Nos anos 90 o maior inimigo do Estado era outro: a hiperinflação de décadas. Também éramos campeões mundiais neste tema. Fernando Henrique Cardoso fez um esforço monumental para enfrentá-la. Teve coragem, ousadia e atraiu as melhores pessoas que, com competência, energia e persistência debelaram a inflação com o Plano Real e mudaram o Brasil para sempre. 

O prêmio de popularidade foi imediato e duradouro: FHC foi o único presidente eleito no primeiro turno após a redemocratização. E por duas vezes.

Nossos governantes precisam sair da eterna inação e enfrentar com coragem o problema — assim como fizemos com a inflação, criando o Plano Real, e com a saúde, criando o SUS.

Nossa “Constituição cidadã” de 1988 trouxe grandes conquistas para a sociedade, mas foi escrita com um compreensível viés garantista depois de 20 anos de ditadura.
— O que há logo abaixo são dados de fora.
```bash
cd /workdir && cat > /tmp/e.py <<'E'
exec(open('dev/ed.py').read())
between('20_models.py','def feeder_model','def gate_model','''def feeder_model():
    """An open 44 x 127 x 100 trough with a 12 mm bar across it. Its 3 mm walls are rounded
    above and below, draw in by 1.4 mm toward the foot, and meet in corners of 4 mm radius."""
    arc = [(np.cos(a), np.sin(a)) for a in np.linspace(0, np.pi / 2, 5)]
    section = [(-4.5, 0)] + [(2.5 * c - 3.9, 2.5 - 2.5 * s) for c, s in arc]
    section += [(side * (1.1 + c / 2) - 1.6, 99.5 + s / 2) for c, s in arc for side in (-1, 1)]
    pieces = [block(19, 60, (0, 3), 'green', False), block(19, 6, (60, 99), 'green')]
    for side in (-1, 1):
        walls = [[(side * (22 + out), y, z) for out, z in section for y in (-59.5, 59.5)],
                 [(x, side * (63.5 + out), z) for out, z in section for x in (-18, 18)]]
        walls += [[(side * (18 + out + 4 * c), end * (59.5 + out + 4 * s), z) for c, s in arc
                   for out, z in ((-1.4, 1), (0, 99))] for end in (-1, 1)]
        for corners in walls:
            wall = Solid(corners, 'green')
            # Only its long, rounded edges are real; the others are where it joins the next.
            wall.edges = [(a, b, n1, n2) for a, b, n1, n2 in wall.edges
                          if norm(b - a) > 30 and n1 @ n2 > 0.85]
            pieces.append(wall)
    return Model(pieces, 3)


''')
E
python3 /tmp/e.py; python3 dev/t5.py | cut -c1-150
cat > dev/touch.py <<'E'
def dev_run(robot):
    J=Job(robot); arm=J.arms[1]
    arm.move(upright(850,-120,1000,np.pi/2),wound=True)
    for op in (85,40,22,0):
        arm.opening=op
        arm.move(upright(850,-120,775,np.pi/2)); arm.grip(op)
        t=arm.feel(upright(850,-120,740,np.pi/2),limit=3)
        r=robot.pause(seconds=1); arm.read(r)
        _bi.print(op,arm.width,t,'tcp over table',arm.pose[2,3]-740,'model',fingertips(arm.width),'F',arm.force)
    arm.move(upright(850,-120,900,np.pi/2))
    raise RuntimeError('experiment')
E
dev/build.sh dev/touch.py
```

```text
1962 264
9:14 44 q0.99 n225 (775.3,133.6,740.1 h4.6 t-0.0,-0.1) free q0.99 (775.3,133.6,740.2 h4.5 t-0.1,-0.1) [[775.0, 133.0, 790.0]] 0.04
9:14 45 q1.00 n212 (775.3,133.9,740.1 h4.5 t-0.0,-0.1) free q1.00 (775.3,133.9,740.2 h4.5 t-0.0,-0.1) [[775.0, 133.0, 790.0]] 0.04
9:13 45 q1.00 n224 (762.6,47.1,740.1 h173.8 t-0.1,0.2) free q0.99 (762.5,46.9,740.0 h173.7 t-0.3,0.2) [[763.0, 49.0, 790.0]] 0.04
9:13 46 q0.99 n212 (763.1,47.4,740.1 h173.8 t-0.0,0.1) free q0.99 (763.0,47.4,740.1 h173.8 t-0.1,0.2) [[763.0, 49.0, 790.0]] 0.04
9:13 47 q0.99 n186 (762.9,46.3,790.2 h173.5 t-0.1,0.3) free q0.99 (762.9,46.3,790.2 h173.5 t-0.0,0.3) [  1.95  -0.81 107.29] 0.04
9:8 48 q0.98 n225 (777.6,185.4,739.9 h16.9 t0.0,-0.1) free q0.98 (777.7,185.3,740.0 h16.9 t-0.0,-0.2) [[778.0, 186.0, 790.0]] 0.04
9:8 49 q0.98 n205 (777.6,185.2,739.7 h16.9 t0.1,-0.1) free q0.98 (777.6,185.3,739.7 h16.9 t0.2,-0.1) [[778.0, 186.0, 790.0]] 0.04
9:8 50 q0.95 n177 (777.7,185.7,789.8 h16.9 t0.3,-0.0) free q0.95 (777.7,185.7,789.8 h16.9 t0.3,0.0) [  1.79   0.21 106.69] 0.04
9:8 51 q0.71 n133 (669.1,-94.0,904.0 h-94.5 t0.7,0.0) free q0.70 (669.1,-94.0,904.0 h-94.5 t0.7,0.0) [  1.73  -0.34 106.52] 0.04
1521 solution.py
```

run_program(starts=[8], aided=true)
É curta e vaga quando o assunto é segurança pública, afastando o cidadão deste direito essencial.

O texto constitucional diz que a responsabilidade é “do Estado”, mas cria um jogo de empurra de competências entre os três níveis de governo – além do que já existe entre os três Poderes da federação – e um consequente vácuo de responsabilidade sobre o que é hoje o maior problema do Brasil.

O experimento de El Salvador, ainda que condenável em sua essência e com consequências imprevisíveis, deveria ao menos nos fazer refletir e agir com a urgência que o tema merece. 

A mensagem é clara: existe solução para a criminalidade e a violência mesmo nos níveis que atingimos – algo que se pensava ser absolutamente impossível – e há um retorno político brutal para quem alcançar esse feito.

Há inúmeras oportunidades de ação calcadas em políticas públicas baseadas em evidências que poderiam nos beneficiar já. E sem termos que abrir mão de liberdades individuais (que lutamos para reconquistar no passado recente) em prol da segurança.

Com a campanha de 2026 já no horizonte – na qual a segurança pública certamente será o grande tema – talvez a classe política perceba a oportunidade.  

Com um plano concreto de longo prazo, que jamais tivemos, e uma ação enérgica e persistente (em vez de clichês e demagogia) podemos sim transformar a realidade da segurança pública e ainda elevar quem o fizer ao posto de líder mais bem avaliado do mundo. Quem se habilita?

Guilherme Pacheco é empreendedor e investidor em tecnologia. Foi co-fundador do Bondfaro, Mosaico, Gazeus, ParceleX e da Tessera Ventures.